Вздохнув, Боря зачем-то пошел на кухню, выпустил Лаки, который стал носиться по квартире, устраивая дебош и разрушения. В этот момент взрослые вернулись, впервые бабушка рассказывала про немцев. Щенок, повизгивая, ринулся к ним, вцепился в штанину Алексеича и попытался его побороть.

— Кто его выпустил? — воскликнула мама. — Он покоя не даст.

— Убийца! — радостно воскликнул будущий отчим, потрепал щенка за холку, поднял. — Какой мужик растет! Зачем его запирать? Пусть играет ребенок.

— Я скоро переселю его на дачу, — пообещал я.

— Зачем? Пусть живет, — вступился за Лаки Алексеич. — Вдруг опять морозы? Жалко.

— Пусть живет! — сразу же согласилась мама.

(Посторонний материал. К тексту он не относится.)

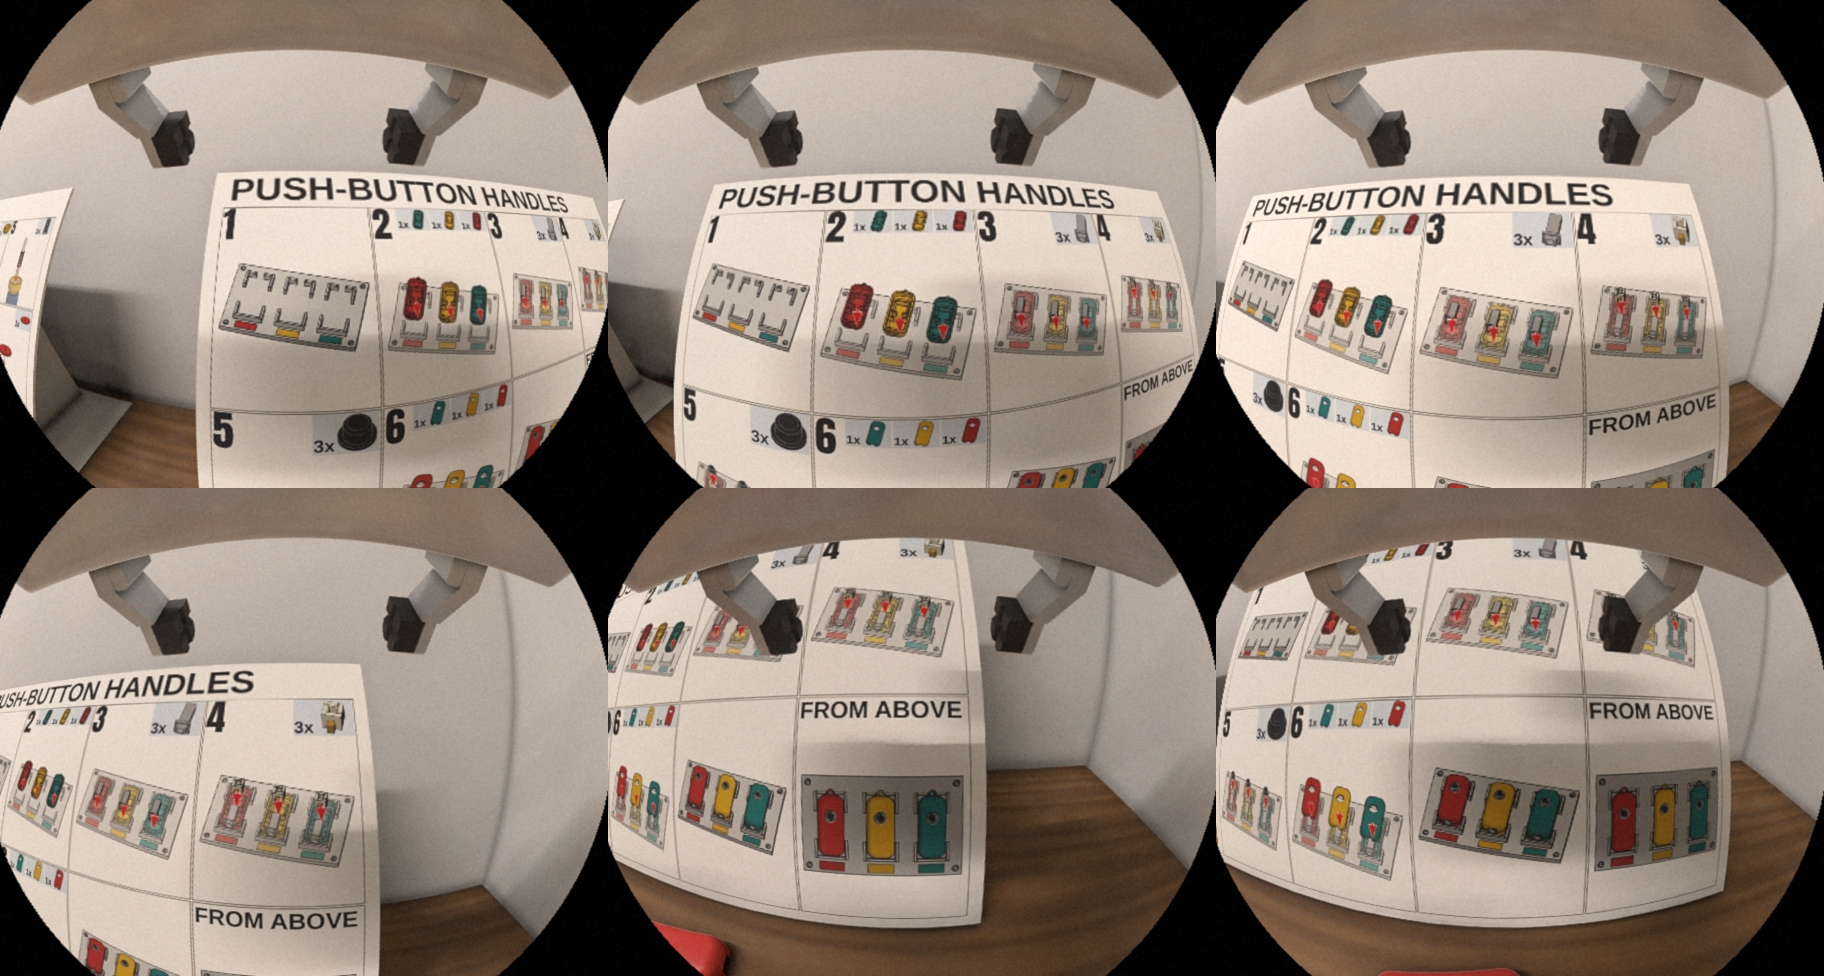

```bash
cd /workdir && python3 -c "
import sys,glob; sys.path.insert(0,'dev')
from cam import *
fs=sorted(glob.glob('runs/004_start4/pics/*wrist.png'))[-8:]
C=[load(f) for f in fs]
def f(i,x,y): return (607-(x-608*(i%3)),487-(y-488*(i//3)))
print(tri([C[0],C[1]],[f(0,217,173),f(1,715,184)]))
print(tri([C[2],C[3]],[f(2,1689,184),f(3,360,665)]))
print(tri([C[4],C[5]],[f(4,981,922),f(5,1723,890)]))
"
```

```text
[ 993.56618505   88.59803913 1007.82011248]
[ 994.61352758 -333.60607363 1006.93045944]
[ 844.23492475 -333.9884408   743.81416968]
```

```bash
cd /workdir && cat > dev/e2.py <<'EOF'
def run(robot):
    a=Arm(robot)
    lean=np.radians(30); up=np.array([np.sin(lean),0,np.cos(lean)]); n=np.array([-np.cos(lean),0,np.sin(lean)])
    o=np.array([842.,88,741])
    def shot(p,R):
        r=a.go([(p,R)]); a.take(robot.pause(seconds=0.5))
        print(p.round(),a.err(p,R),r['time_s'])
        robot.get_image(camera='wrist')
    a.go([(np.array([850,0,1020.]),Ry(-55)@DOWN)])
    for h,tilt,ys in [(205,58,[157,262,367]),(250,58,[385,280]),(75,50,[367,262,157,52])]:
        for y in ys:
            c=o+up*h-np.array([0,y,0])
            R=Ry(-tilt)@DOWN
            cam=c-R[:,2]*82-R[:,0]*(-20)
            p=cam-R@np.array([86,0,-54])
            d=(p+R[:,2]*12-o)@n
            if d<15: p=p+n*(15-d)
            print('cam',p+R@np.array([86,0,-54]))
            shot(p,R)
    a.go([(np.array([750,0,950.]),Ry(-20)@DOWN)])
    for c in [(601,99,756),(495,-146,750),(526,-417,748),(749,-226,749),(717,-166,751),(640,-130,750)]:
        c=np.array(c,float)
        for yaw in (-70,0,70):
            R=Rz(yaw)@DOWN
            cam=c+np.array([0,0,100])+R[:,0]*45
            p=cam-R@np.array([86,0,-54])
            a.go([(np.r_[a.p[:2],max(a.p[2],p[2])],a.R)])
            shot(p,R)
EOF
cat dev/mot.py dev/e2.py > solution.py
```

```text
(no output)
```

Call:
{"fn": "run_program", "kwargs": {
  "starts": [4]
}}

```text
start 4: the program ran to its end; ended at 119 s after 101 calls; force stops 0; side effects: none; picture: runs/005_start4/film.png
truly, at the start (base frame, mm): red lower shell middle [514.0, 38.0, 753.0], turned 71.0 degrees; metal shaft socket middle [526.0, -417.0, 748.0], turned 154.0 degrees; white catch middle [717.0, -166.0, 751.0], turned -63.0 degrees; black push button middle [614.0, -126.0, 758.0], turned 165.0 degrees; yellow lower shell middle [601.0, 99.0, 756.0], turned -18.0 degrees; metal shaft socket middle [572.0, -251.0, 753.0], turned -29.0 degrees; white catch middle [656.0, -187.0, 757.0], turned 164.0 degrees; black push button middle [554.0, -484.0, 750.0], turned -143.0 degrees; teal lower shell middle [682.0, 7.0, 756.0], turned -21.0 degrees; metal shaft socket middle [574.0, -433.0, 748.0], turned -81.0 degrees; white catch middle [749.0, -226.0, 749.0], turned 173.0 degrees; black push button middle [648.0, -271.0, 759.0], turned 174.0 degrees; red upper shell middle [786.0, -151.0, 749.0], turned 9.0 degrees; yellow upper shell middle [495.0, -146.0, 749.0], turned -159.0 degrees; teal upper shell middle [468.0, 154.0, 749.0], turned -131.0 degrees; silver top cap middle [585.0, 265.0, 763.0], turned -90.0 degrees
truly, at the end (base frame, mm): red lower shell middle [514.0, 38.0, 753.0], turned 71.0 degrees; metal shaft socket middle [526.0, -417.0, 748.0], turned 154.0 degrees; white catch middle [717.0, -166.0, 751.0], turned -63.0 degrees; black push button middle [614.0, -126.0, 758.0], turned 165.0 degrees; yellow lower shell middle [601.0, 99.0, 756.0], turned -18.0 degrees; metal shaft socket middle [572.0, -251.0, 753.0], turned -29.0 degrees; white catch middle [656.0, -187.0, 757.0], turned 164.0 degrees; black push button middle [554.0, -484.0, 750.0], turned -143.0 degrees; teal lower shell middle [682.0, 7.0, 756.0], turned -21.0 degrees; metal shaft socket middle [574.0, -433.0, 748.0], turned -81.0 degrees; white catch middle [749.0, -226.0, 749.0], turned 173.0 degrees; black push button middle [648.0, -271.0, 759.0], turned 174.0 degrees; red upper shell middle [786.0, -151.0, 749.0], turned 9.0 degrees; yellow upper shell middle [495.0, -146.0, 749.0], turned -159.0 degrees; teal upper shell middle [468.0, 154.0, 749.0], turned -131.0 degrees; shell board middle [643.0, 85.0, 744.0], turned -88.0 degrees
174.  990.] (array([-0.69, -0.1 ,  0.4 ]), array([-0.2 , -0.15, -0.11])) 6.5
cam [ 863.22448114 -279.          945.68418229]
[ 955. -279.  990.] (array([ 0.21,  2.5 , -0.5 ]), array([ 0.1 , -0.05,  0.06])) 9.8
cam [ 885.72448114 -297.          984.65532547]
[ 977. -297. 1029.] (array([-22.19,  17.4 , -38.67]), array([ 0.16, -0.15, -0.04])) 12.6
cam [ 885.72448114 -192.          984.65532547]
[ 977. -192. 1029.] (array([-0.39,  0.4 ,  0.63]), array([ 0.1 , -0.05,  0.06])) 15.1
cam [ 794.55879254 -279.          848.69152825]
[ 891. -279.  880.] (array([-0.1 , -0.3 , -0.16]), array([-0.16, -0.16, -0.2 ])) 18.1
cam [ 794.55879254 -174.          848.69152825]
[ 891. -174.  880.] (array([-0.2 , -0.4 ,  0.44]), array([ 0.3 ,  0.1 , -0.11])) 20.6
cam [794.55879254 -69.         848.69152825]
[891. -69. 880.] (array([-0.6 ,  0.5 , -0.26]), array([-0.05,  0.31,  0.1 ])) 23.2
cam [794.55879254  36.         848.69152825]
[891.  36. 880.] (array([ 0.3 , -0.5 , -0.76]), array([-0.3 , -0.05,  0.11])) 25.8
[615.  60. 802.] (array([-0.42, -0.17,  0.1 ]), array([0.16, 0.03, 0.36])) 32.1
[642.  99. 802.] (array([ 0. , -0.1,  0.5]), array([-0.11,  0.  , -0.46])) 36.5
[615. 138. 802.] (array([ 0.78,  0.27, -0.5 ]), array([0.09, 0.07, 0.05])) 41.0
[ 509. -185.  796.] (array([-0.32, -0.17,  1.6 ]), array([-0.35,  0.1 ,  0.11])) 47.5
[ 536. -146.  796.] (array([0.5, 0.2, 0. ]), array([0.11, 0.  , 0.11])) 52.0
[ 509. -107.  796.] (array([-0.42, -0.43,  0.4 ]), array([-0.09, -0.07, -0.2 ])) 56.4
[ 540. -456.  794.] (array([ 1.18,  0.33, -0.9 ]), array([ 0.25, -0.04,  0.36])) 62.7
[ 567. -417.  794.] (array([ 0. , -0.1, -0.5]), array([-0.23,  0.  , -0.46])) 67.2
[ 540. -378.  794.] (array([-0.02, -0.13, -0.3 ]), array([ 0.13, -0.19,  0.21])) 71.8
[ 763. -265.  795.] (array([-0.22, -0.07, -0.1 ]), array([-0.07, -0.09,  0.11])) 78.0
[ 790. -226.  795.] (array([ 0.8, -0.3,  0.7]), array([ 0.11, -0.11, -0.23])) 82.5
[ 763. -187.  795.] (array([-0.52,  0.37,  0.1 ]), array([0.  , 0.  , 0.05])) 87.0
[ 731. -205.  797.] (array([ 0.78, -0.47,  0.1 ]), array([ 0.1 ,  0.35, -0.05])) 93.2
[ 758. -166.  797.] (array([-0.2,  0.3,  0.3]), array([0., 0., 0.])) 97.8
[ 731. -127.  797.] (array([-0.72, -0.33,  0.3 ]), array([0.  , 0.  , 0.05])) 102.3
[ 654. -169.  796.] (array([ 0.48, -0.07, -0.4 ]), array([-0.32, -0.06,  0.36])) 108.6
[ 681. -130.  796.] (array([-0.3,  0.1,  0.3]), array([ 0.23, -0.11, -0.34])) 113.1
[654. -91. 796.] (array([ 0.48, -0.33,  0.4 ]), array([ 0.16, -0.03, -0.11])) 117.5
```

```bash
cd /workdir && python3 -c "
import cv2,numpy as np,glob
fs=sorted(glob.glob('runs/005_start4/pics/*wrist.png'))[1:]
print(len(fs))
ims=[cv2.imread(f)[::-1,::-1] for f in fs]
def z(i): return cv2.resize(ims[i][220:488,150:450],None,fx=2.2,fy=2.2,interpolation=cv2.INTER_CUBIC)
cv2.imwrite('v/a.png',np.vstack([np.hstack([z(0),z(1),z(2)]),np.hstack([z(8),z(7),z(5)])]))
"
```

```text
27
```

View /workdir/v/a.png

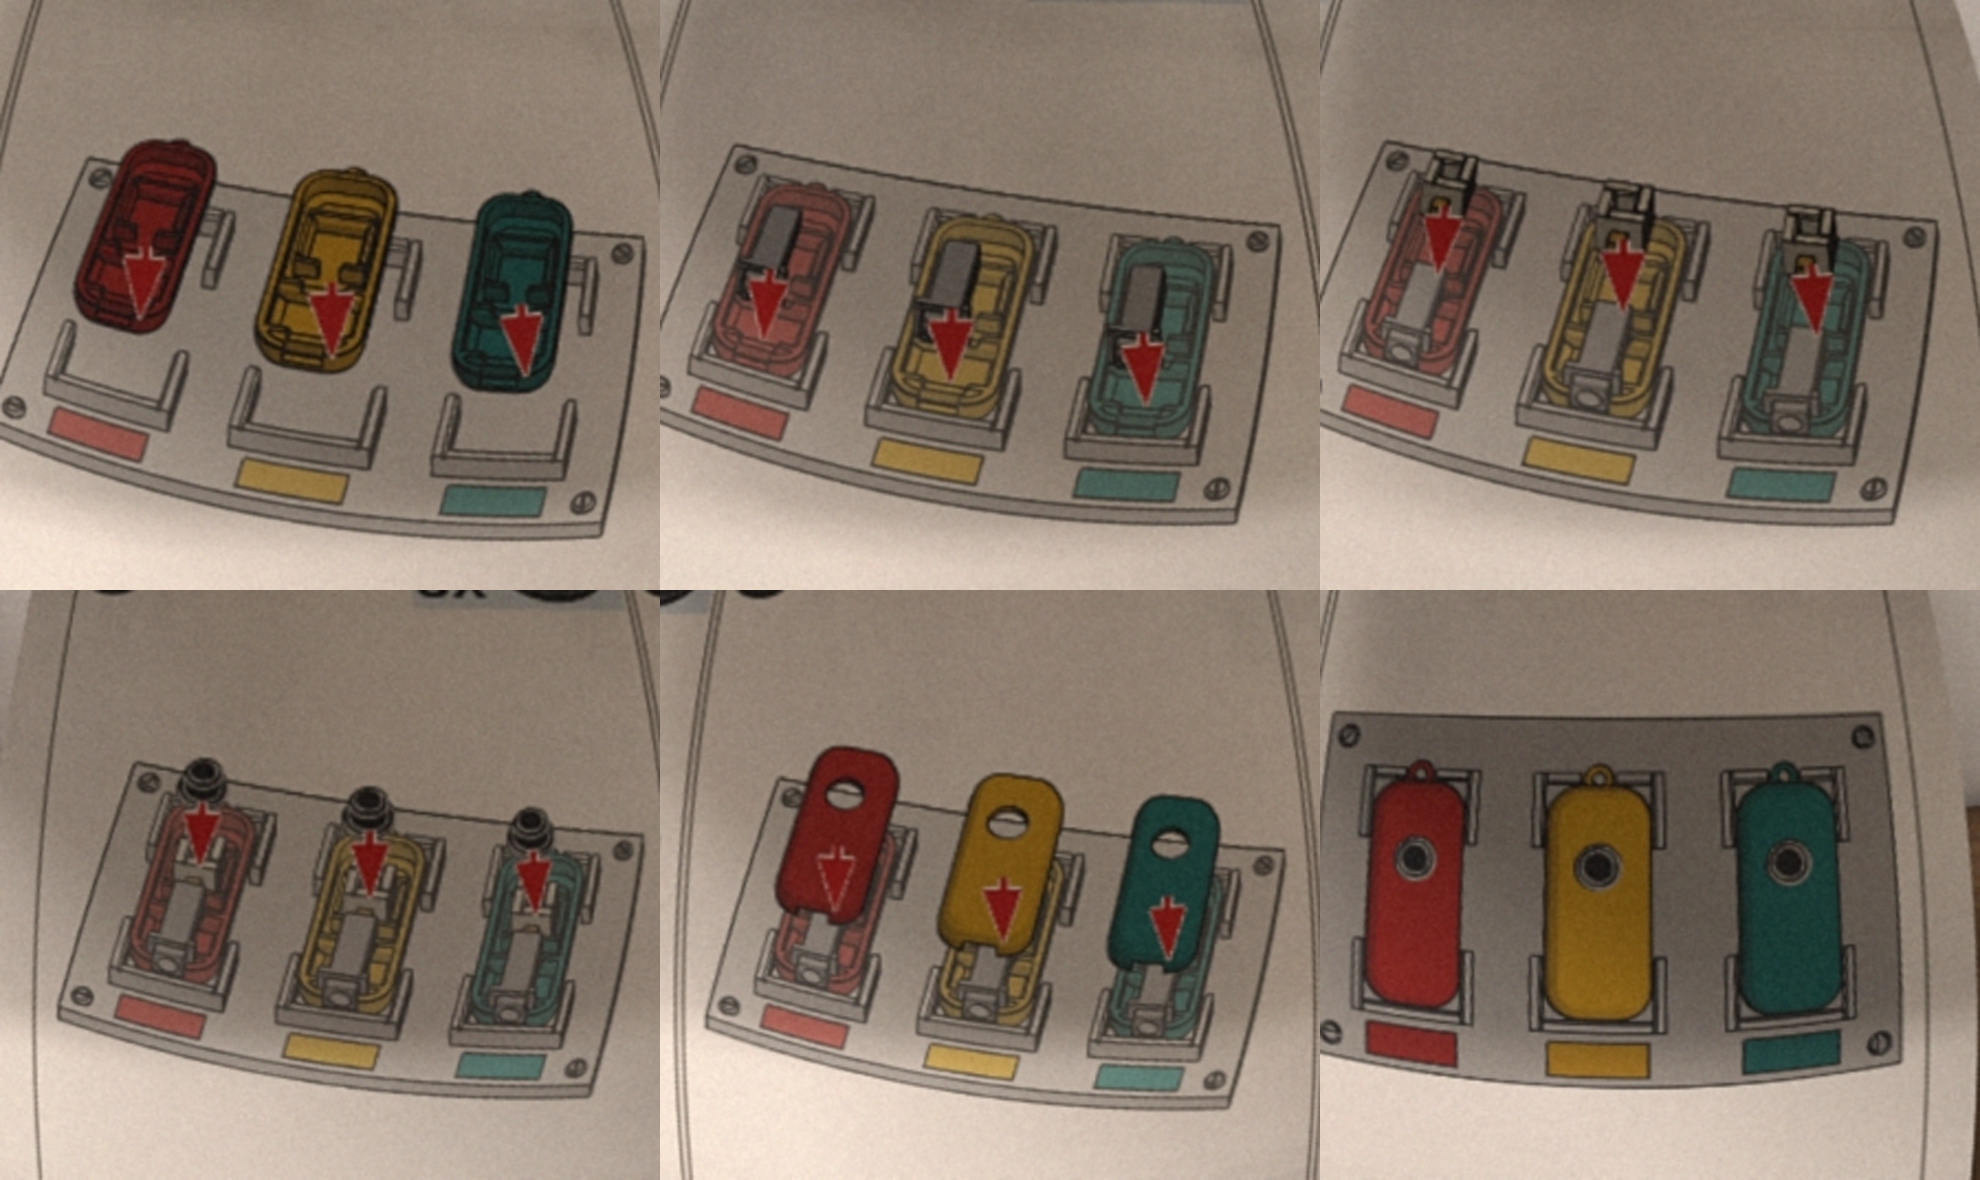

Как только щенок оказался на полу, побежал ко мне, видимо, признав вожака. Будет охранять мой будущий дом. Нужно его правильно воспитать.

Зашел разговор про работу, и оказалось, что Алексеич промышляет рубкой и продажей дров на зиму — возит их на КАМАЗе на дачи, а еще продает газ. То есть берет пустой баллон, привозит полный и имеет свои пять копеек, а летом занимается фруктами.

В общем, товарищ предприимчивый, но дальше своего носа не видит и раздвинуть горизонты не может. Если проявит себя ответственным и исполнительным, попробую его включить в свою схему.

— Как Пашка! — воскликнула мама. — Он летом на этом больше меня заработал!

— А у вас какой «КАМАЗ»? Самосвал или платформа? — закинул удочку я.

— Тентованная платформа, — с гордостью заявил он. — Но он не мой, мы его с напарником покупали пятьдесят на пятьдесят.

— И как делите его?

— Неделя моя, неделя его, — с готовностью ответил он. — Леша его продавать думает, некогда ему заниматься, он милиционер. А пока в аренду сдает, шо меня не устраивает: машина-то изнашивается!

«Милиционер — это хорошо. „Крыша“ есть», — подумал я.

— Просто мент или гаишник? — уточнил я.

— Не гаишник, — разрушил мечты о «крыше» Алексеич. — А чего спрашиваешь?

— Интересно просто, — пожал плечами я, а в мыслях уже вез товар в Москву на 'КАМАЗе’и возвращался груженым оттуда.

Опасное это дело: на дорогах бандиты, но если этих можно избежать, то гаишники будут шмонать на каждом посту и промеж постов. То есть нужно вооруженное сопровождение груза и купленный московский гаишник, который смог бы приказывать подчиненным в регионах, чтобы нас не трогали. Получаются расходы, сопоставимые со стоимостью самого «КАМАЗа». Воображение нарисовало бабушку с ружьем в кузове грузовика. Это все, что я пока могу противопоставит крупным хищникам.

Вспомнился москвич Олег, сын мента. Можно через него узнать, к кому обращаться из гаишников.

Время такое, что можно тупо прийти и предложить взятку, никто за это не сажает. Кстати, и Алексу нужно о себе напомнить, спросить про акции «Лукойла».